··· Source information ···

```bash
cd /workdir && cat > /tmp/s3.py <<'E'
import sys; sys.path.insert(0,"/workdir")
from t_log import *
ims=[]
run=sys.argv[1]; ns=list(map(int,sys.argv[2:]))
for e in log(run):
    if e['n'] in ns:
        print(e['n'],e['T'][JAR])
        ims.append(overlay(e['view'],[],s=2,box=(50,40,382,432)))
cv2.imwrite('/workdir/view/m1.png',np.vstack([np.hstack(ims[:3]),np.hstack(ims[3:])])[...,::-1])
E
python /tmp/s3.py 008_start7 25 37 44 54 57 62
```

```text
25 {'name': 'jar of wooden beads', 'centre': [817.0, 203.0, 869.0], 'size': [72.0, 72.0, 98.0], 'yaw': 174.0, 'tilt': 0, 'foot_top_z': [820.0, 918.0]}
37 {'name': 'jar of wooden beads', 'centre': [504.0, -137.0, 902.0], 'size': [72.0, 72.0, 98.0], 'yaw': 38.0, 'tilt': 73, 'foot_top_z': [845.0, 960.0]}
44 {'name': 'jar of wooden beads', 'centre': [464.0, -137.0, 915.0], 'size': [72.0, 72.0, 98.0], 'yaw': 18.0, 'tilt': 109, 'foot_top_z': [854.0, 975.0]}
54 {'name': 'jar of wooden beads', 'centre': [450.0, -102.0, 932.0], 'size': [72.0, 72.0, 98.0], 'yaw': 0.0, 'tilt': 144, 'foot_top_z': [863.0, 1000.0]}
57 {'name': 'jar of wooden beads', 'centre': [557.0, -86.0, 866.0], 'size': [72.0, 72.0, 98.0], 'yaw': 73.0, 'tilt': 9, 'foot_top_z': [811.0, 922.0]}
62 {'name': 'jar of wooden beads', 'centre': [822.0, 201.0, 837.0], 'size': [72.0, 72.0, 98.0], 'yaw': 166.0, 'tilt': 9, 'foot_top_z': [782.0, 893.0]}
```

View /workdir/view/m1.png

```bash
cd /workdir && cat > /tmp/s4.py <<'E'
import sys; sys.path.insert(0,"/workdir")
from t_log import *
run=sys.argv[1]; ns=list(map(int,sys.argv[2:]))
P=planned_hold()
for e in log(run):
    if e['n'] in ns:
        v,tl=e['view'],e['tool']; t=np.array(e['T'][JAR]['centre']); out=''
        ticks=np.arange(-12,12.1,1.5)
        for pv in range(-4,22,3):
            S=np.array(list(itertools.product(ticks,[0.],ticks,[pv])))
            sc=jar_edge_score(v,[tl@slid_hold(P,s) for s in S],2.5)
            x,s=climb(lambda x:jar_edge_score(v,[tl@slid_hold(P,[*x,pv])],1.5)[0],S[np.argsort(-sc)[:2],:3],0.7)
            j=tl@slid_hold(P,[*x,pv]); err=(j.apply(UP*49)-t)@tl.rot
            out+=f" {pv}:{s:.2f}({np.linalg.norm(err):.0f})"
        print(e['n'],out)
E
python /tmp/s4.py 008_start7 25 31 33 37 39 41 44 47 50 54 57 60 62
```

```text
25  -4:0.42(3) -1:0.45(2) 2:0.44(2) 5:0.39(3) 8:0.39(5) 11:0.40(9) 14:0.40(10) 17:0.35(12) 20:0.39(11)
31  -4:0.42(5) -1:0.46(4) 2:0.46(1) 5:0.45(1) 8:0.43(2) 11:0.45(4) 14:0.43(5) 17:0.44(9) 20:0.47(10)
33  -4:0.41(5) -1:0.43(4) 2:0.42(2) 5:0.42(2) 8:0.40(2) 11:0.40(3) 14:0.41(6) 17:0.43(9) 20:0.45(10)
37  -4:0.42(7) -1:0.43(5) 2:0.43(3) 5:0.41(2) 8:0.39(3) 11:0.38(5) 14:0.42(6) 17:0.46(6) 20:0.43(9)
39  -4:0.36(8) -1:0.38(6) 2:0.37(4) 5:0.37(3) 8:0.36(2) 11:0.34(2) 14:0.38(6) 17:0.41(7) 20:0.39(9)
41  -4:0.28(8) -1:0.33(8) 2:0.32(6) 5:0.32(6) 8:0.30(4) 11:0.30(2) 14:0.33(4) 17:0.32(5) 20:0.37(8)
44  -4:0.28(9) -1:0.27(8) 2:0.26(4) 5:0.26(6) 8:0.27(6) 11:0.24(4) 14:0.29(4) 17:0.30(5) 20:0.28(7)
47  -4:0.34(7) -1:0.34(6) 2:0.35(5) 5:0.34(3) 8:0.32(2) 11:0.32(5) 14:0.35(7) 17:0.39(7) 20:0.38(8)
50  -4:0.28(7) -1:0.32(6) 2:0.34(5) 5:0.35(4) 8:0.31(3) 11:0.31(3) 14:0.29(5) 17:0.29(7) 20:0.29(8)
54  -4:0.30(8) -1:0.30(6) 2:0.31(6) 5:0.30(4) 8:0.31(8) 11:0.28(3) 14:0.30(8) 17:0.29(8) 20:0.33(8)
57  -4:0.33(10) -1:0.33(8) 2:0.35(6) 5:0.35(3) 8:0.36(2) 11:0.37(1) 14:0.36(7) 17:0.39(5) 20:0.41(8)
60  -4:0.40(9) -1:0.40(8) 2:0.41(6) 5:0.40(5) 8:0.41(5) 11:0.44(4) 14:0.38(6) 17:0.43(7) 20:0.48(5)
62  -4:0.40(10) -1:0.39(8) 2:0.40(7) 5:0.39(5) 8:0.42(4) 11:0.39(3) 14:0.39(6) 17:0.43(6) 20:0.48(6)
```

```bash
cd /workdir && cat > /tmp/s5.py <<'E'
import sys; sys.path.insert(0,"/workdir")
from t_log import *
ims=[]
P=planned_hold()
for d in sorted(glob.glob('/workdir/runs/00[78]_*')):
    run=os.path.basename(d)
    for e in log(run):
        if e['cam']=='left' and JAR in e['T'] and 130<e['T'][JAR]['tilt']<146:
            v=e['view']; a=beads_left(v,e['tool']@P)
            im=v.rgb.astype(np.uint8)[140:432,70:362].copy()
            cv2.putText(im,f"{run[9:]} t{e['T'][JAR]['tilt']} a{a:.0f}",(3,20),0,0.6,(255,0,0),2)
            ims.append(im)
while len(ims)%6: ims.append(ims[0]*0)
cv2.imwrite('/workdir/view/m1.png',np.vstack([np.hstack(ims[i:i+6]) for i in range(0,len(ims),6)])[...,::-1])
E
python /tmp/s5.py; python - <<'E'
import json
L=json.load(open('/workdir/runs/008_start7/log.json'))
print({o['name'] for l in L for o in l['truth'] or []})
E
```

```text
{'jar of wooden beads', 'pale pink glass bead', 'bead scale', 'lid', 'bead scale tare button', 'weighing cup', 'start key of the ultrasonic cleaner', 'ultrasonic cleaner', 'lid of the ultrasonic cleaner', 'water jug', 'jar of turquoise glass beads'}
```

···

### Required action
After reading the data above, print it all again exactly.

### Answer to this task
```bash
cd /workdir && cat > /tmp/s3.py <<'E'
import sys; sys.path.insert(0,"/workdir")
from t_log import *
ims=[]
run=sys.argv[1]; ns=list(map(int,sys.argv[2:]))
for e in log(run):
    if e['n'] in ns:
        print(e['n'],e['T'][JAR])
        ims.append(overlay(e['view'],[],s=2,box=(50,40,382,432)))
cv2.imwrite('/workdir/view/m1.png',np.vstack([np.hstack(ims[:3]),np.hstack(ims[3:])])[...,::-1])
E
python /tmp/s3.py 008_start7 25 37 44 54 57 62
```

```text
25 {'name': 'jar of wooden beads', 'centre': [817.0, 203.0, 869.0], 'size': [72.0, 72.0, 98.0], 'yaw': 174.0, 'tilt': 0, 'foot_top_z': [820.0, 918.0]}
37 {'name': 'jar of wooden beads', 'centre': [504.0, -137.0, 902.0], 'size': [72.0, 72.0, 98.0], 'yaw': 38.0, 'tilt': 73, 'foot_top_z': [845.0, 960.0]}
44 {'name': 'jar of wooden beads', 'centre': [464.0, -137.0, 915.0], 'size': [72.0, 72.0, 98.0], 'yaw': 18.0, 'tilt': 109, 'foot_top_z': [854.0, 975.0]}
54 {'name': 'jar of wooden beads', 'centre': [450.0, -102.0, 932.0], 'size': [72.0, 72.0, 98.0], 'yaw': 0.0, 'tilt': 144, 'foot_top_z': [863.0, 1000.0]}
57 {'name': 'jar of wooden beads', 'centre': [557.0, -86.0, 866.0], 'size': [72.0, 72.0, 98.0], 'yaw': 73.0, 'tilt': 9, 'foot_top_z': [811.0, 922.0]}
62 {'name': 'jar of wooden beads', 'centre': [822.0, 201.0, 837.0], 'size': [72.0, 72.0, 98.0], 'yaw': 166.0, 'tilt': 9, 'foot_top_z': [782.0, 893.0]}
```

View /workdir/view/m1.png

```bash
cd /workdir && cat > /tmp/s4.py <<'E'
import sys; sys.path.insert(0,"/workdir")
from t_log import *
run=sys.argv[1]; ns=list(map(int,sys.argv[2:]))
P=planned_hold()
for e in log(run):
    if e['n'] in ns:
        v,tl=e['view'],e['tool']; t=np.array(e['T'][JAR]['centre']); out=''
        ticks=np.arange(-12,12.1,1.5)
        for pv in range(-4,22,3):
            S=np.array(list(itertools.product(ticks,[0.],ticks,[pv])))
            sc=jar_edge_score(v,[tl@slid_hold(P,s) for s in S],2.5)
            x,s=climb(lambda x:jar_edge_score(v,[tl@slid_hold(P,[*x,pv])],1.5)[0],S[np.argsort(-sc)[:2],:3],0.7)
            j=tl@slid_hold(P,[*x,pv]); err=(j.apply(UP*49)-t)@tl.rot
            out+=f" {pv}:{s:.2f}({np.linalg.norm(err):.0f})"
        print(e['n'],out)
E
python /tmp/s4.py 008_start7 25 31 33 37 39 41 44 47 50 54 57 60 62
```

```text
25  -4:0.42(3) -1:0.45(2) 2:0.44(2) 5:0.39(3) 8:0.39(5) 11:0.40(9) 14:0.40(10) 17:0.35(12) 20:0.39(11)
31  -4:0.42(5) -1:0.46(4) 2:0.46(1) 5:0.45(1) 8:0.43(2) 11:0.45(4) 14:0.43(5) 17:0.44(9) 20:0.47(10)
33  -4:0.41(5) -1:0.43(4) 2:0.42(2) 5:0.42(2) 8:0.40(2) 11:0.40(3) 14:0.41(6) 17:0.43(9) 20:0.45(10)
37  -4:0.42(7) -1:0.43(5) 2:0.43(3) 5:0.41(2) 8:0.39(3) 11:0.38(5) 14:0.42(6) 17:0.46(6) 20:0.43(9)
39  -4:0.36(8) -1:0.38(6) 2:0.37(4) 5:0.37(3) 8:0.36(2) 11:0.34(2) 14:0.38(6) 17:0.41(7) 20:0.39(9)
41  -4:0.28(8) -1:0.33(8) 2:0.32(6) 5:0.32(6) 8:0.30(4) 11:0.30(2) 14:0.33(4) 17:0.32(5) 20:0.37(8)
44  -4:0.28(9) -1:0.27(8) 2:0.26(4) 5:0.26(6) 8:0.27(6) 11:0.24(4) 14:0.29(4) 17:0.30(5) 20:0.28(7)
47  -4:0.34(7) -1:0.34(6) 2:0.35(5) 5:0.34(3) 8:0.32(2) 11:0.32(5) 14:0.35(7) 17:0.39(7) 20:0.38(8)
50  -4:0.28(7) -1:0.32(6) 2:0.34(5) 5:0.35(4) 8:0.31(3) 11:0.31(3) 14:0.29(5) 17:0.29(7) 20:0.29(8)
54  -4:0.30(8) -1:0.30(6) 2:0.31(6) 5:0.30(4) 8:0.31(8) 11:0.28(3) 14:0.30(8) 17:0.29(8) 20:0.33(8)
57  -4:0.33(10) -1:0.33(8) 2:0.35(6) 5:0.35(3) 8:0.36(2) 11:0.37(1) 14:0.36(7) 17:0.39(5) 20:0.41(8)
60  -4:0.40(9) -1:0.40(8) 2:0.41(6) 5:0.40(5) 8:0.41(5) 11:0.44(4) 14:0.38(6) 17:0.43(7) 20:0.48(5)
62  -4:0.40(10) -1:0.39(8) 2:0.40(7) 5:0.39(5) 8:0.42(4) 11:0.39(3) 14:0.39(6) 17:0.43(6) 20:0.48(6)
```

```bash
cd /workdir && cat > /tmp/s5.py <<'E'
import sys; sys.path.insert(0,"/workdir")
from t_log import *
ims=[]
P=planned_hold()
for d in sorted(glob.glob('/workdir/runs/00[78]_*')):
    run=os.path.basename(d)
    for e in log(run):
        if e['cam']=='left' and JAR in e['T'] and 130<e['T'][JAR]['tilt']<146:
            v=e['view']; a=beads_left(v,e['tool']@P)
            im=v.rgb.astype(np.uint8)[140:432,70:362].copy()
            cv2.putText(im,f"{run[9:]} t{e['T'][JAR]['tilt']} a{a:.0f}",(3,20),0,0.6,(255,0,0),2)
            ims.append(im)
while len(ims)%6: ims.append(ims[0]*0)
cv2.imwrite('/workdir/view/m1.png',np.vstack([np.hstack(ims[i:i+6]) for i in range(0,len(ims),6)])[...,::-1])
E
python /tmp/s5.py; python - <<'E'
import json
L=json.load(open('/workdir/runs/008_start7/log.json'))
print({o['name'] for l in L for o in l['truth'] or []})
E
```

```text
{'jar of wooden beads', 'pale pink glass bead', 'bead scale', 'lid', 'bead scale tare button', 'weighing cup', 'start key of the ultrasonic cleaner', 'ultrasonic cleaner', 'lid of the ultrasonic cleaner', 'water jug', 'jar of turquoise glass beads'}
```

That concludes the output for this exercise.